FXStreet (Łódź) - Asian stocks performed well on Wednesday despite the continuing woes over China's economic slowdown, as hope for new stimulus measures in China and the Eurozone surged.

Hong Kong's Hang Seng was up 1%, Singapore's Straits Times Index grew 1.4 %, South Korea's KOSPI Composite climbed 0.75% and Taiwan's Weighted Index added 0.6%

On Tuesday there were reports of a small bank run in China's eastern Sheyang county, as depositors rushed to pull their money out of Jiangsu Sheyang Rural Commercial Bank, which was rumored to be on the brink of collapse. This is another sign of increasing tensions in the sector but, as Simon Rabinovitch points out in FT, it has been “a localised event, contained to one farming county where a series of lightly regulated credit co-operatives and loan guarantee companies failed earlier this year after mismanaging funds.”

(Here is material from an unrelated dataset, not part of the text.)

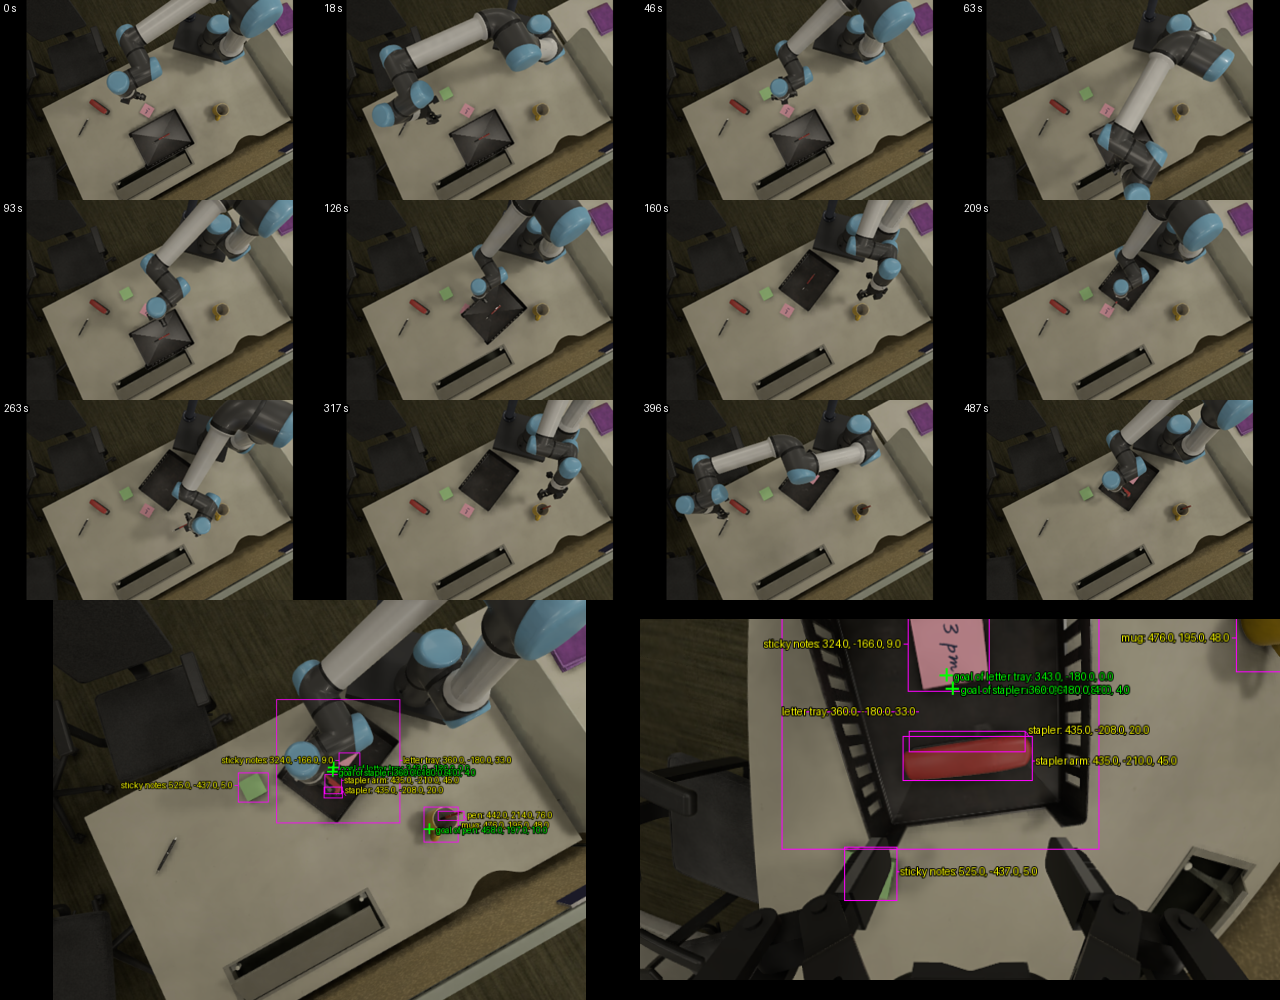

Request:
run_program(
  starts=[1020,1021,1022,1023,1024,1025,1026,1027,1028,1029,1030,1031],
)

Local authorities stepped in on Wednesday with declarations that the depositor's savings would be safe and protected by the PboC.

As Michael Every from Rabobank remarks, the recent news from China including “ex-PBOC official saying that there would be a 'mini crisis' in China this year as defaults occurred (while assuring that all was well and the economy would rebound in H2); and a World Bank report on China’s urbanization suggesting that it would not necessarily be as big a growth driver ahead as some have presumed, further volatility in both CNY (and AUD) looks likely.”

Economic data

Hong Kong's trade balance
declined more than expected in February, the Census and Statistics Department informed on Tuesday. The trade deficit widened to HKD -53.7B, from HKD -20.0B, considerably further than the projected HKD -39.0B.

On Wednesday the Singapore Department of Statistics released Industrial Production data for February. On a monthly basis industrial output jumped 6.2%, compared with the 7.8% fall in January and above forecasts of +4%. Year-on-year industrial production increased 12.8%, the most since December 2011 and up from 4.4%, almost in line with projections of 12.9%.

Tim Condon, Head of Research-Asia at ING comments: “Our view that IP claws back to its 4Q13 average level in March implies 1Q14 growth of 5.9%, down from 7.0% in 4Q13. GDP growth is highly correlated with IP growth so slower IP growth means a slowdown in GDP growth from 4Q13’s 5.5%. We revise our forecast for 1Q13 GDP growth to 5.3% from 6.8%.”

Technicals


The Chinese yuan climbed as high as 6.17 intra-day in very choppy trade, before falling back to the 6.20 level again.

The daily USD/CNY FXStreet Trend Index was strongly bullish, and the OB/OS Index neutral. RSI was neutral at 68.9352 at the last close. Daily 2-StDev Volatility Bandwidth was expanding at 338 pips, with ATR (14) expanding at 190 pips. The 1D 200 SMA was at 6.1058, while the 1D 20 EMA at 6.1624.

The Thai baht dropped slightly to 32.55. The daily USD/THB FXStreet Trend Index was slightly bullish, and the OB/OS Index neutral. RSI was neutral at 57.0687 at the last close.